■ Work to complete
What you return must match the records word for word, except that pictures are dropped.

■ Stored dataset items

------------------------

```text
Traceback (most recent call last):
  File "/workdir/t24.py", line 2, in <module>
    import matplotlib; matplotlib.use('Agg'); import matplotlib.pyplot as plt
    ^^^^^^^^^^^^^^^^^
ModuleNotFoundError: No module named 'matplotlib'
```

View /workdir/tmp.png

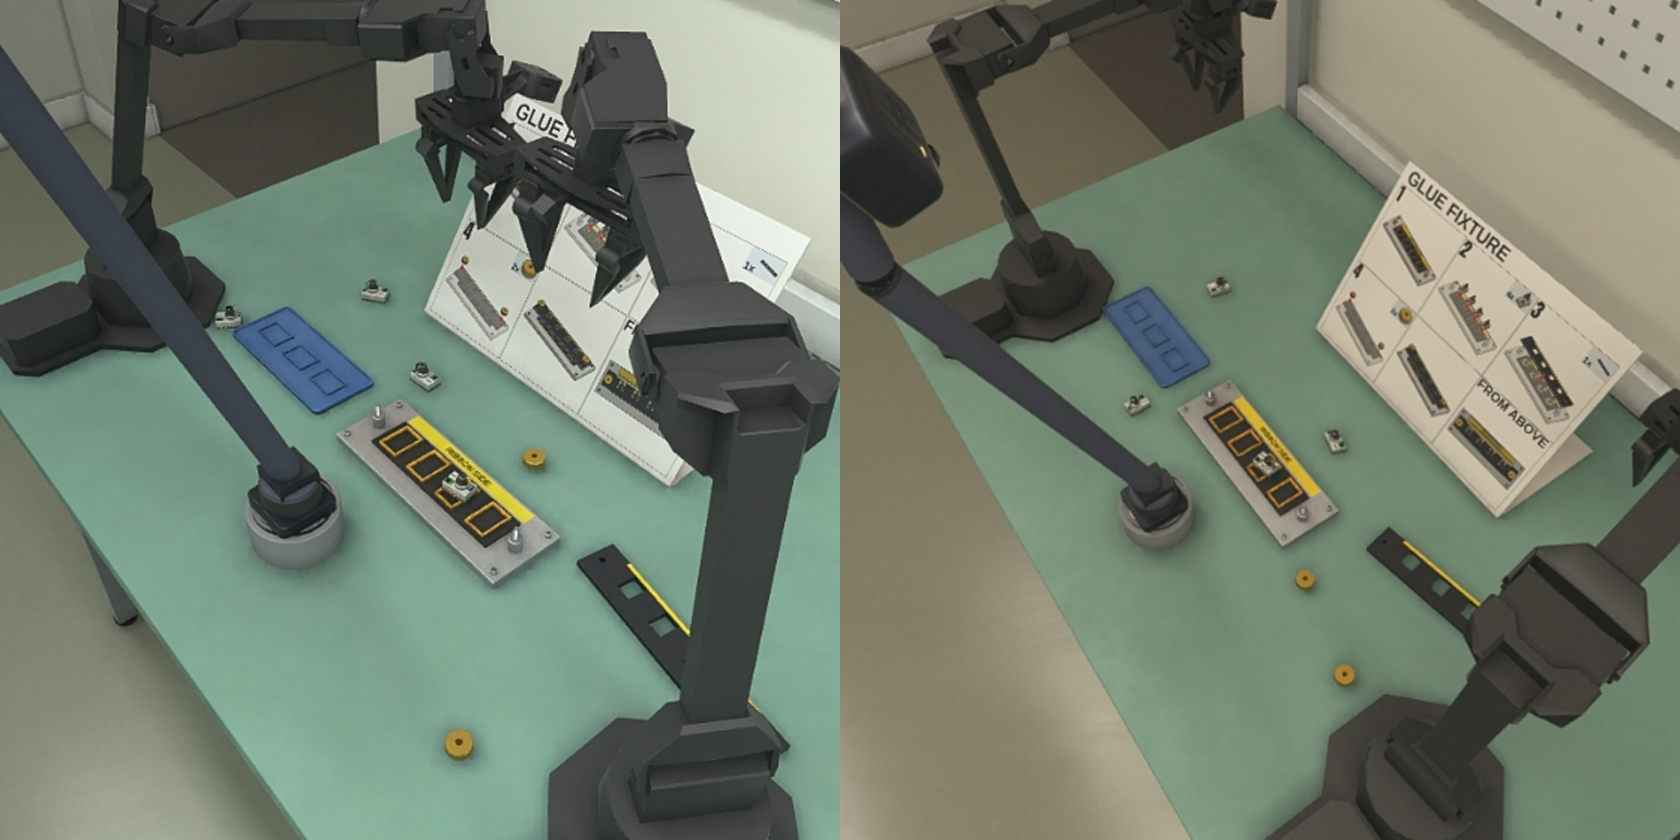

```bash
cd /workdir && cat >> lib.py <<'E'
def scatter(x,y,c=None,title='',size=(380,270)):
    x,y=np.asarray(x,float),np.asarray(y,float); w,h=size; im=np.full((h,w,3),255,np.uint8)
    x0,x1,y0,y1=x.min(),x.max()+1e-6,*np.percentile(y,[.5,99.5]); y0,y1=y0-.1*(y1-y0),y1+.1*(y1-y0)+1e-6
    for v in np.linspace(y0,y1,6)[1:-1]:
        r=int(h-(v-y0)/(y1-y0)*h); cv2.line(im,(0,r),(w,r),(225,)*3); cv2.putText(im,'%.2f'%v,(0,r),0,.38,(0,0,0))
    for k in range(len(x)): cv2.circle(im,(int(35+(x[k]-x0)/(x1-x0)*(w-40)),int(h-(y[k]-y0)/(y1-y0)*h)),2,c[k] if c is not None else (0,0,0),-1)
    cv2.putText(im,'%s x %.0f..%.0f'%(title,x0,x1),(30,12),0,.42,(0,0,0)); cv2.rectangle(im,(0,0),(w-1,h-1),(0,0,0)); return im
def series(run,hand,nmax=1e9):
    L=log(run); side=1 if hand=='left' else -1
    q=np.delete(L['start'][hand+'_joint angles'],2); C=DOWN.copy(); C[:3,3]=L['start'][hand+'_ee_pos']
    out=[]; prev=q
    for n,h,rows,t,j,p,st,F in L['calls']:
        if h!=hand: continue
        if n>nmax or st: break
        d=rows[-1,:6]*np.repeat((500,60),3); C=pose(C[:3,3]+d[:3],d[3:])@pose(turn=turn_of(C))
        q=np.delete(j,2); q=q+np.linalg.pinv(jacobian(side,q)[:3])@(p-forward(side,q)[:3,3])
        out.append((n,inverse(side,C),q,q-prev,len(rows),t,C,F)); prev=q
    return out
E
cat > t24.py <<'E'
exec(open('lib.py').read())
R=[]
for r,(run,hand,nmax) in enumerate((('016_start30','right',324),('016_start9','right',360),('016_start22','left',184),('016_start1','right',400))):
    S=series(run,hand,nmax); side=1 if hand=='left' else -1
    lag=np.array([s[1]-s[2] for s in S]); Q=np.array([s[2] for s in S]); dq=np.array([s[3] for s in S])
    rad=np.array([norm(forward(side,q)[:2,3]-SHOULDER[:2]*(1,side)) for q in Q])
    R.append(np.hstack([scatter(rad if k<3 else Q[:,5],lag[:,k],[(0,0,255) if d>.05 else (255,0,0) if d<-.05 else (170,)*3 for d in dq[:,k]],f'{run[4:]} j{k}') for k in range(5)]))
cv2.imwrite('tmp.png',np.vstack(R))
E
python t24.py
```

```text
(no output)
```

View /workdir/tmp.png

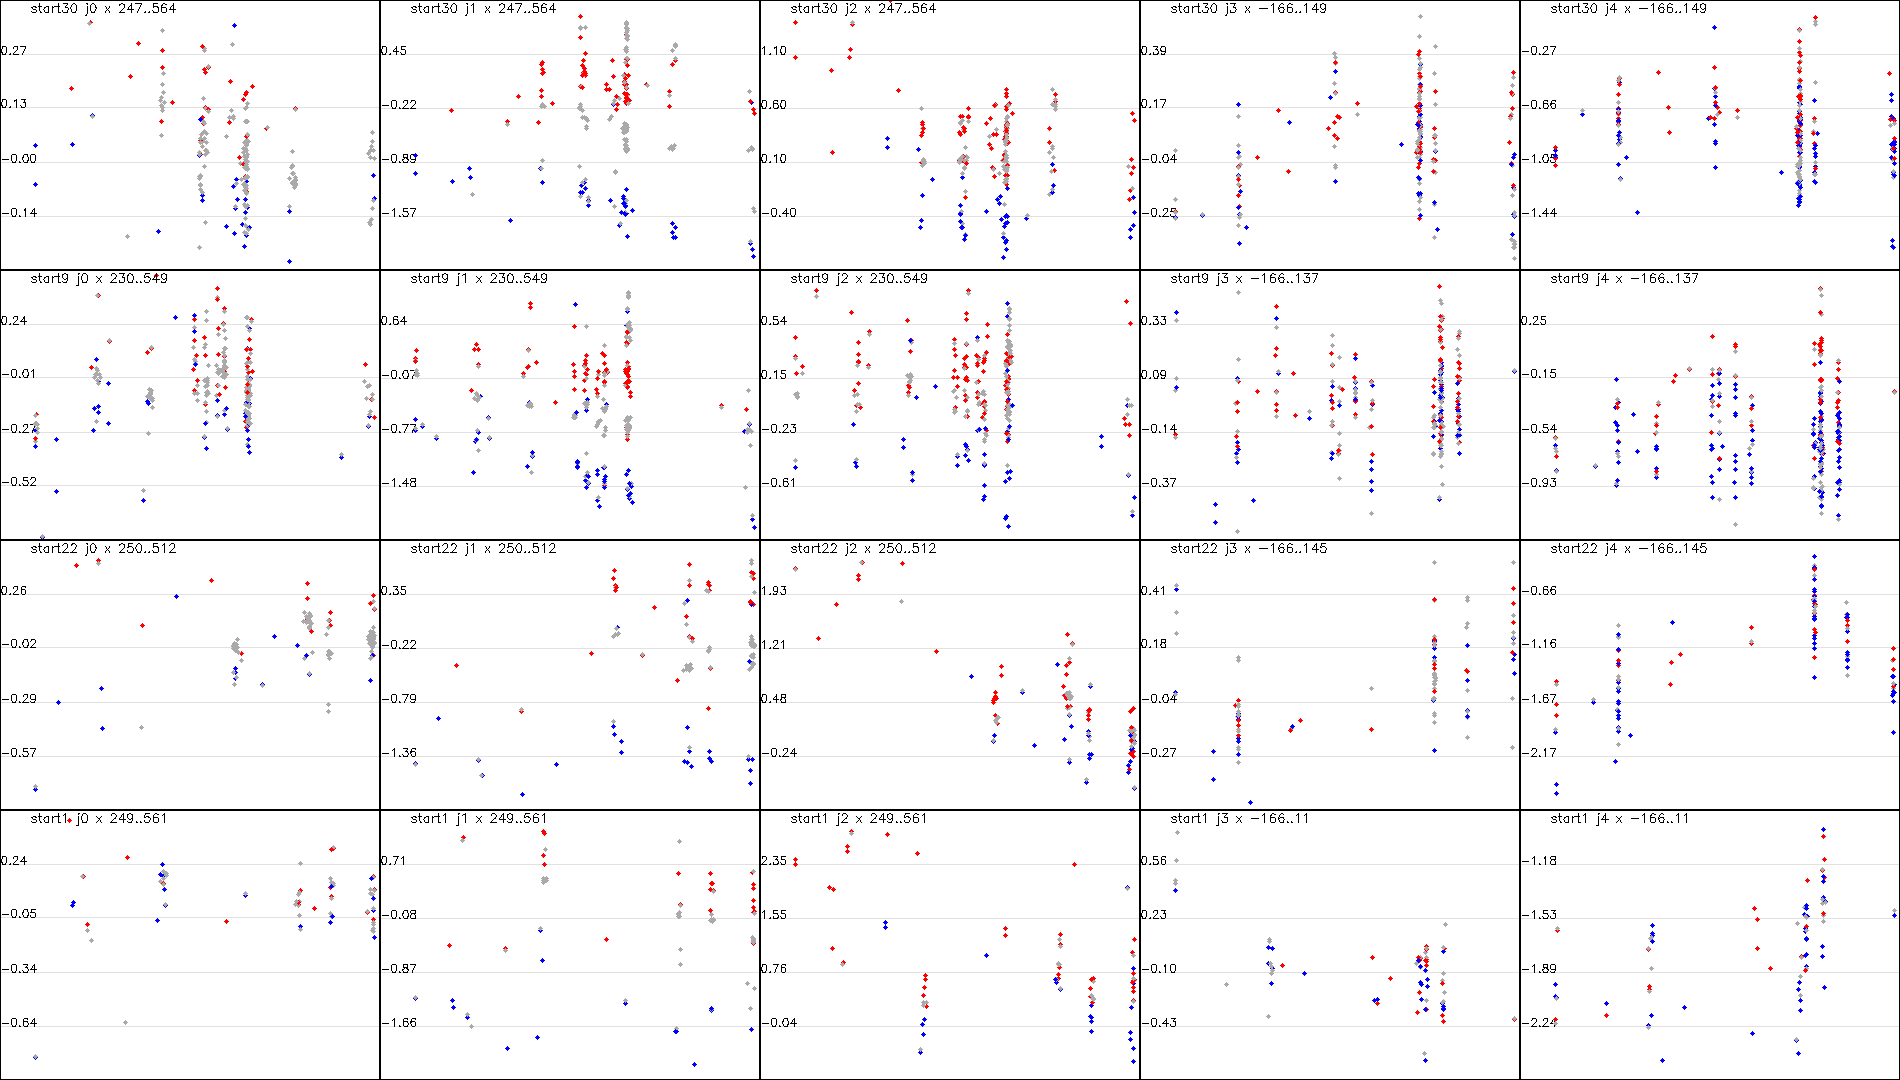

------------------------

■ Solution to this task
```text
Traceback (most recent call last):
  File "/workdir/t24.py", line 2, in <module>
    import matplotlib; matplotlib.use('Agg'); import matplotlib.pyplot as plt
    ^^^^^^^^^^^^^^^^^
ModuleNotFoundError: No module named 'matplotlib'
```

View /workdir/tmp.png


```bash
cd /workdir && cat >> lib.py <<'E'
def scatter(x,y,c=None,title='',size=(380,270)):
    x,y=np.asarray(x,float),np.asarray(y,float); w,h=size; im=np.full((h,w,3),255,np.uint8)
    x0,x1,y0,y1=x.min(),x.max()+1e-6,*np.percentile(y,[.5,99.5]); y0,y1=y0-.1*(y1-y0),y1+.1*(y1-y0)+1e-6
    for v in np.linspace(y0,y1,6)[1:-1]:
        r=int(h-(v-y0)/(y1-y0)*h); cv2.line(im,(0,r),(w,r),(225,)*3); cv2.putText(im,'%.2f'%v,(0,r),0,.38,(0,0,0))
    for k in range(len(x)): cv2.circle(im,(int(35+(x[k]-x0)/(x1-x0)*(w-40)),int(h-(y[k]-y0)/(y1-y0)*h)),2,c[k] if c is not None else (0,0,0),-1)
    cv2.putText(im,'%s x %.0f..%.0f'%(title,x0,x1),(30,12),0,.42,(0,0,0)); cv2.rectangle(im,(0,0),(w-1,h-1),(0,0,0)); return im
def series(run,hand,nmax=1e9):
    L=log(run); side=1 if hand=='left' else -1
    q=np.delete(L['start'][hand+'_joint angles'],2); C=DOWN.copy(); C[:3,3]=L['start'][hand+'_ee_pos']
    out=[]; prev=q
    for n,h,rows,t,j,p,st,F in L['calls']:
        if h!=hand: continue
        if n>nmax or st: break
        d=rows[-1,:6]*np.repeat((500,60),3); C=pose(C[:3,3]+d[:3],d[3:])@pose(turn=turn_of(C))
        q=np.delete(j,2); q=q+np.linalg.pinv(jacobian(side,q)[:3])@(p-forward(side,q)[:3,3])
        out.append((n,inverse(side,C),q,q-prev,len(rows),t,C,F)); prev=q
    return out
E
cat > t24.py <<'E'
exec(open('lib.py').read())
R=[]
for r,(run,hand,nmax) in enumerate((('016_start30','right',324),('016_start9','right',360),('016_start22','left',184),('016_start1','right',400))):
    S=series(run,hand,nmax); side=1 if hand=='left' else -1
    lag=np.array([s[1]-s[2] for s in S]); Q=np.array([s[2] for s in S]); dq=np.array([s[3] for s in S])
    rad=np.array([norm(forward(side,q)[:2,3]-SHOULDER[:2]*(1,side)) for q in Q])
    R.append(np.hstack([scatter(rad if k<3 else Q[:,5],lag[:,k],[(0,0,255) if d>.05 else (255,0,0) if d<-.05 else (170,)*3 for d in dq[:,k]],f'{run[4:]} j{k}') for k in range(5)]))
cv2.imwrite('tmp.png',np.vstack(R))
E
python t24.py
```

```text
(no output)
```

View /workdir/tmp.png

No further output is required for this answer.